There is a new diagnostic test for tuberculosis, but, while it's faster and more accurate than older methods, it may not make any difference to treatment outcomes, according to an early trial.
The GeneXpert MTB/RIF Assay test looks for the DNA markers of tuberculosis and can give an accurate result within two hours. This stands in stark contrast to traditional TB tests, which require trained lab technicians and are often inconclusive or slow.
Samples have to be cultured in a laboratory, and can take around eight weeks to produce a definitive result.
The new test, on the other hand, is fully automated, and simply involves slotting a cartridge into a machine. It is easy to use and, as well as diagnosing the patient, can show whether their particular strain of TB is drug-resistant.
Unfortunately, despite backing from the WHO and funding from the Global Fund to Fight AIDS, Tuberculosis and Malaria, the test is still expensive and requires a cool, sterile environment (impossible to obtain in many rural clinics).

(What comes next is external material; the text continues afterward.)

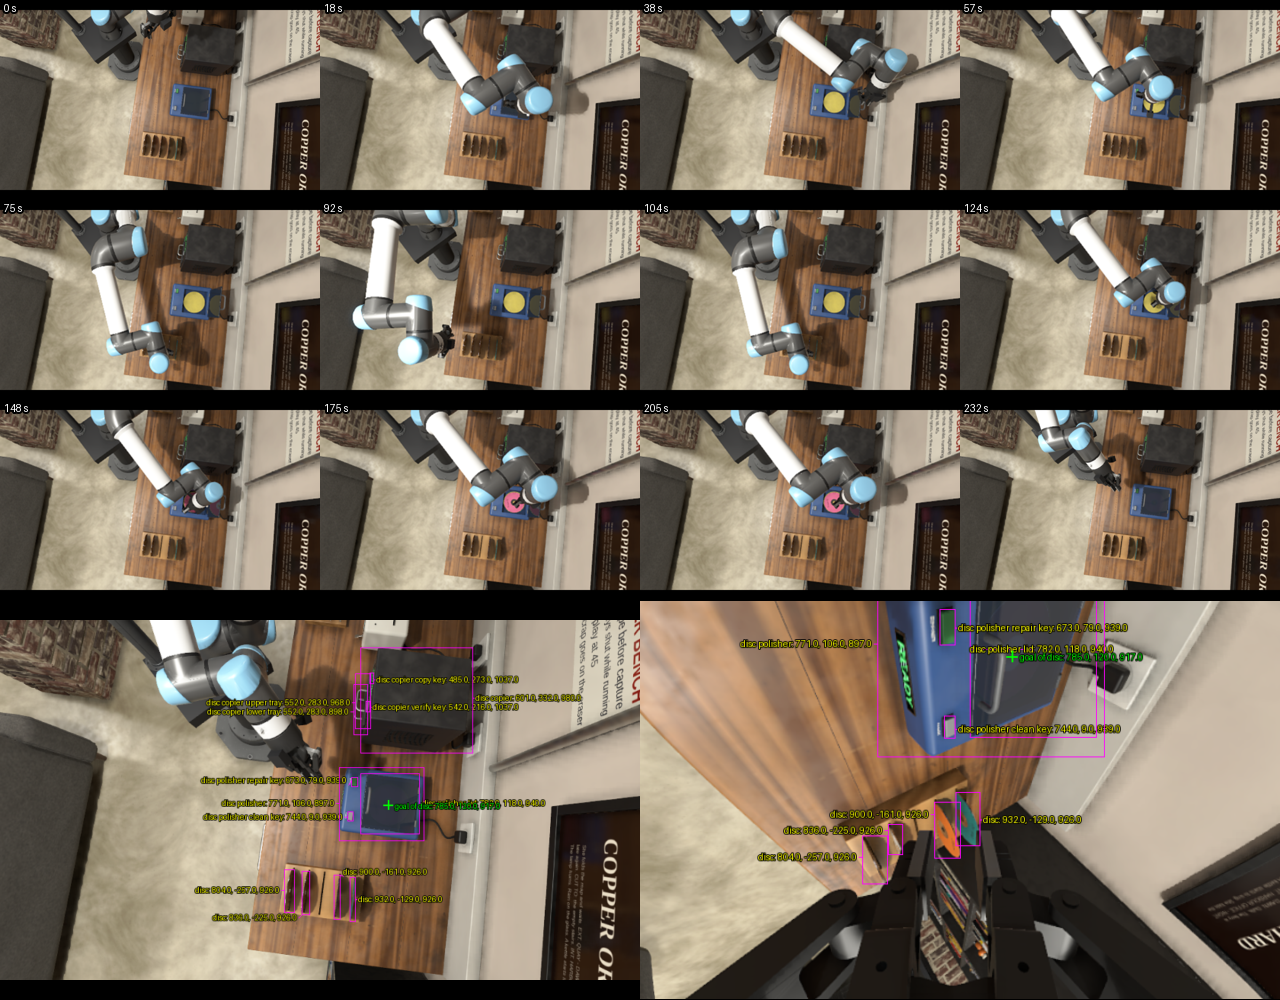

Researchers from the University of Cape Town therefore conducted a trial in four African countries to assess the pros and cons. The findings were mixed. When diagnosed via GeneXpert, more TB patients were able to start treatment right away but, in the long term, they fared no differently from the control group.
"Considering these results, the substantial financial burden of the Xpert MTB/RIF rollout needs to be reassessed to see if it provides value for the cost," said Christian Wejse of Aarhus University, in a comment in The Lancet.